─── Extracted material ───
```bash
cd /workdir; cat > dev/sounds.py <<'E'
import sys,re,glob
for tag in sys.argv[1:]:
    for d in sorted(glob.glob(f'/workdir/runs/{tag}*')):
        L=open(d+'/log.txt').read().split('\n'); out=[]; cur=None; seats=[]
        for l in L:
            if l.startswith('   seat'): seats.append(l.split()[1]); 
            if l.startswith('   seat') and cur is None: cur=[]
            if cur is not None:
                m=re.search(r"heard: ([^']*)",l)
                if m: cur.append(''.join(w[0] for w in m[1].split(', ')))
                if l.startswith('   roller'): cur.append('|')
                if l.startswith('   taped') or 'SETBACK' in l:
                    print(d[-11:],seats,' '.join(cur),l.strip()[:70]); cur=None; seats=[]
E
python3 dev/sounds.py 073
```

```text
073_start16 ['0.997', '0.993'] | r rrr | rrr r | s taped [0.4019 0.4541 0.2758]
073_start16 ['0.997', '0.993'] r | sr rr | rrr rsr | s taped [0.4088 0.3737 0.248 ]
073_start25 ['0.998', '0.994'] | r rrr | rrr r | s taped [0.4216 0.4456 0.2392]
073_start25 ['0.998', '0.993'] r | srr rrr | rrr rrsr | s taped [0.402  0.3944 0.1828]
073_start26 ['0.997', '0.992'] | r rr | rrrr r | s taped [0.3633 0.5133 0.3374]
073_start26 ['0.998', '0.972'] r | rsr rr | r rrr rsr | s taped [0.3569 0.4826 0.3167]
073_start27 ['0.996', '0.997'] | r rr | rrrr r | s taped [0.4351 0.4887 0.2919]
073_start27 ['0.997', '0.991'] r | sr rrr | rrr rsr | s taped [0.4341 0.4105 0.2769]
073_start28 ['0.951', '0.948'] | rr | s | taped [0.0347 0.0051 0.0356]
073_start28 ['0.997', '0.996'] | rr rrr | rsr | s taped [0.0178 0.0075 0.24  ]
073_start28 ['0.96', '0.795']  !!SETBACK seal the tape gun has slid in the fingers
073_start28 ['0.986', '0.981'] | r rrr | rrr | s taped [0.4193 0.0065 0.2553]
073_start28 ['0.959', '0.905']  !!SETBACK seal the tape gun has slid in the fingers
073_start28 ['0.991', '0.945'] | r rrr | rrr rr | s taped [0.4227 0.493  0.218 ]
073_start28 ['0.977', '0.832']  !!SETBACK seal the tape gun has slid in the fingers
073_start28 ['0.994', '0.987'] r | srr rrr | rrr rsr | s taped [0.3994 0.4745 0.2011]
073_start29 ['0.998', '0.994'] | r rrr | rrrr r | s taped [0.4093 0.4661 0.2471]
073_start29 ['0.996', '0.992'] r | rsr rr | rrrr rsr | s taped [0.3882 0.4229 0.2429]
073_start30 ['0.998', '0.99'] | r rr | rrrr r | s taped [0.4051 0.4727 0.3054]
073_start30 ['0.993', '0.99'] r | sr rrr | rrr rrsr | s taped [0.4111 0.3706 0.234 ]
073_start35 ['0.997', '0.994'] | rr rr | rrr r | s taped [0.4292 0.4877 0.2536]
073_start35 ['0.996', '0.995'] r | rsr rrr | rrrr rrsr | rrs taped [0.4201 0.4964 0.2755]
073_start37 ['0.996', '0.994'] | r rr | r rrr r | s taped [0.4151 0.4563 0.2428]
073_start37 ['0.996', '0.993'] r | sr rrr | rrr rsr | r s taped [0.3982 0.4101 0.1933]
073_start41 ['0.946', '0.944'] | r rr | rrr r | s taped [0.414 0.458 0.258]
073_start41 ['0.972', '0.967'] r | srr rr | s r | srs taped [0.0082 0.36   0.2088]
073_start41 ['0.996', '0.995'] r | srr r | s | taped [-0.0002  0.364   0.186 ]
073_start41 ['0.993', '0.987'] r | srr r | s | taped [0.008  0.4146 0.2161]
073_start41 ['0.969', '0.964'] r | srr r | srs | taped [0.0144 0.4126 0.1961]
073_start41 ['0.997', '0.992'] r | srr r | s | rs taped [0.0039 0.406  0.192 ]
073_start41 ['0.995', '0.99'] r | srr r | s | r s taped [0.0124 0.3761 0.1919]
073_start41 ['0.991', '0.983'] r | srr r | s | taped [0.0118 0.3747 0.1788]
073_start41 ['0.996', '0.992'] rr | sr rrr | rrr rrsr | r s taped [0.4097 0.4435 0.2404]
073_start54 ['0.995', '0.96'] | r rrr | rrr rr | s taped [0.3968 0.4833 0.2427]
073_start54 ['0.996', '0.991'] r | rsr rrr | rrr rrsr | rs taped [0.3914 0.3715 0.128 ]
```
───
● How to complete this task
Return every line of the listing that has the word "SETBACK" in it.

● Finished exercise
                if l.startswith('   taped') or 'SETBACK' in l:
073_start28 ['0.96', '0.795']  !!SETBACK seal the tape gun has slid in the fingers
073_start28 ['0.959', '0.905']  !!SETBACK seal the tape gun has slid in the fingers
073_start28 ['0.977', '0.832']  !!SETBACK seal the tape gun has slid in the fingers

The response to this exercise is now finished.